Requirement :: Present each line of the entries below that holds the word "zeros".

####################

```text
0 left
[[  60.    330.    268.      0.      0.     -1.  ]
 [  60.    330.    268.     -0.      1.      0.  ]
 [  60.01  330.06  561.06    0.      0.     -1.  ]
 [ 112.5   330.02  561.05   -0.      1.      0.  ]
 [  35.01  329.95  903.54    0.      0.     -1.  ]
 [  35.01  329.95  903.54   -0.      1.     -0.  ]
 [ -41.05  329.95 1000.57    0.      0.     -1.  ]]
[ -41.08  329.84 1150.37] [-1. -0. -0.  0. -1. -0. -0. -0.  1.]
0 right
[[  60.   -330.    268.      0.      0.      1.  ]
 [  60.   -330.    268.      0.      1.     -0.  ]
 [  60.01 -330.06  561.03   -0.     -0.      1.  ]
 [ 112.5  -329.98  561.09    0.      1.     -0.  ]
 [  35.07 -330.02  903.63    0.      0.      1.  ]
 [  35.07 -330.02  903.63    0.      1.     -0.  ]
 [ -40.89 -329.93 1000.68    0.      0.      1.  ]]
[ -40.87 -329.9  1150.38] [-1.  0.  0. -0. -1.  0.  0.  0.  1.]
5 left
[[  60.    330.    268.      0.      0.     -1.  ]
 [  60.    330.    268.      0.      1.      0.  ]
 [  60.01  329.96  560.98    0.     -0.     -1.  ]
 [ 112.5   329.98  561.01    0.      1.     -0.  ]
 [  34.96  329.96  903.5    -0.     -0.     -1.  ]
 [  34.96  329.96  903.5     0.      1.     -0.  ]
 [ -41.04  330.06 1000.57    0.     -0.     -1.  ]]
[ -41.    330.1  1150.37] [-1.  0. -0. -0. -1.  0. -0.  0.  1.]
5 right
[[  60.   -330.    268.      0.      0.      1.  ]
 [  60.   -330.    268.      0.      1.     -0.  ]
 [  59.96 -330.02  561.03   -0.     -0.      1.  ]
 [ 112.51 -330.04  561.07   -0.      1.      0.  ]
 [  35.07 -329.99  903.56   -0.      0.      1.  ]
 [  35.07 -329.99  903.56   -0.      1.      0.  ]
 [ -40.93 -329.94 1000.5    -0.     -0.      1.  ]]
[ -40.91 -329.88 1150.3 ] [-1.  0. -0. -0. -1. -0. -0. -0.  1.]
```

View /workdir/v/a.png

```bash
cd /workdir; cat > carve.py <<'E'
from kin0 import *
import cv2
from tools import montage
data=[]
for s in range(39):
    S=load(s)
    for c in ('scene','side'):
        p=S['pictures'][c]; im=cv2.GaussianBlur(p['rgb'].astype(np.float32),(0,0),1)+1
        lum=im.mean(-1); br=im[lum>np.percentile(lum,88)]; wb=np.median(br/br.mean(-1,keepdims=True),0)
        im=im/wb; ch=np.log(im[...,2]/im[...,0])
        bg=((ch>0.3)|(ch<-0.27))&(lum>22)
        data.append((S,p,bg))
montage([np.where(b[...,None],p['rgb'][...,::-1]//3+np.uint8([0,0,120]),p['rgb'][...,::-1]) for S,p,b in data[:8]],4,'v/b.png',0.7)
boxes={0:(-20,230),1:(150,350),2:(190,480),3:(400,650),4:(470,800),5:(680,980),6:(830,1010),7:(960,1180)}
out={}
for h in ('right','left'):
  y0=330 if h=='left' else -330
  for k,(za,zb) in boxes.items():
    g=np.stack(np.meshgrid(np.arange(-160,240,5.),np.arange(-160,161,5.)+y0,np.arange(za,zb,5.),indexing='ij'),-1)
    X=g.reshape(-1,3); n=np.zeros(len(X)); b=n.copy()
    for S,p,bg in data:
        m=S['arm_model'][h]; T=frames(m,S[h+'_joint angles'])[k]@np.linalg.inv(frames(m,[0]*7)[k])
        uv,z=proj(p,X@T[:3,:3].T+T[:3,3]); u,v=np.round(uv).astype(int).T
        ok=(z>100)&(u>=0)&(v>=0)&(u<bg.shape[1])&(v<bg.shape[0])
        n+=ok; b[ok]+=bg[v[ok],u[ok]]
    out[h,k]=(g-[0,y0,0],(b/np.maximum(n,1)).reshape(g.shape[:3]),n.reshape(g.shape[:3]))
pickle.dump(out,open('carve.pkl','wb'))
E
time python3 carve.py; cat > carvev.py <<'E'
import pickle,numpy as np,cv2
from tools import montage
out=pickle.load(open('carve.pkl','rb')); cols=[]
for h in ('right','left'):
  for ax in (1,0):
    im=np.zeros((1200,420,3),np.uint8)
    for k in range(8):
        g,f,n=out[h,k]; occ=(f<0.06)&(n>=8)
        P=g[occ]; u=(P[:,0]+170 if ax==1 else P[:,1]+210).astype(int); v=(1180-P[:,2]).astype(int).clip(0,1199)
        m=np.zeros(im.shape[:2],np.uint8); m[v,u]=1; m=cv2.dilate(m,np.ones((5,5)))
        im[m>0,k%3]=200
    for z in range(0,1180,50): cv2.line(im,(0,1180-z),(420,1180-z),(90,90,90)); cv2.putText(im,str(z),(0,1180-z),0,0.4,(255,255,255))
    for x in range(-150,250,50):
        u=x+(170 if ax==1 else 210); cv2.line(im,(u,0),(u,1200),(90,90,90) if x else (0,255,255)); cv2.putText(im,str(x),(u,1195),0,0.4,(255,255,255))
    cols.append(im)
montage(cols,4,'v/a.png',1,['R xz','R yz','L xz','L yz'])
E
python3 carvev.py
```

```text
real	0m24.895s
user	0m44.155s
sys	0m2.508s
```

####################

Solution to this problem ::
    X=g.reshape(-1,3); n=np.zeros(len(X)); b=n.copy()
    im=np.zeros((1200,420,3),np.uint8)
        m=np.zeros(im.shape[:2],np.uint8); m[v,u]=1; m=cv2.dilate(m,np.ones((5,5)))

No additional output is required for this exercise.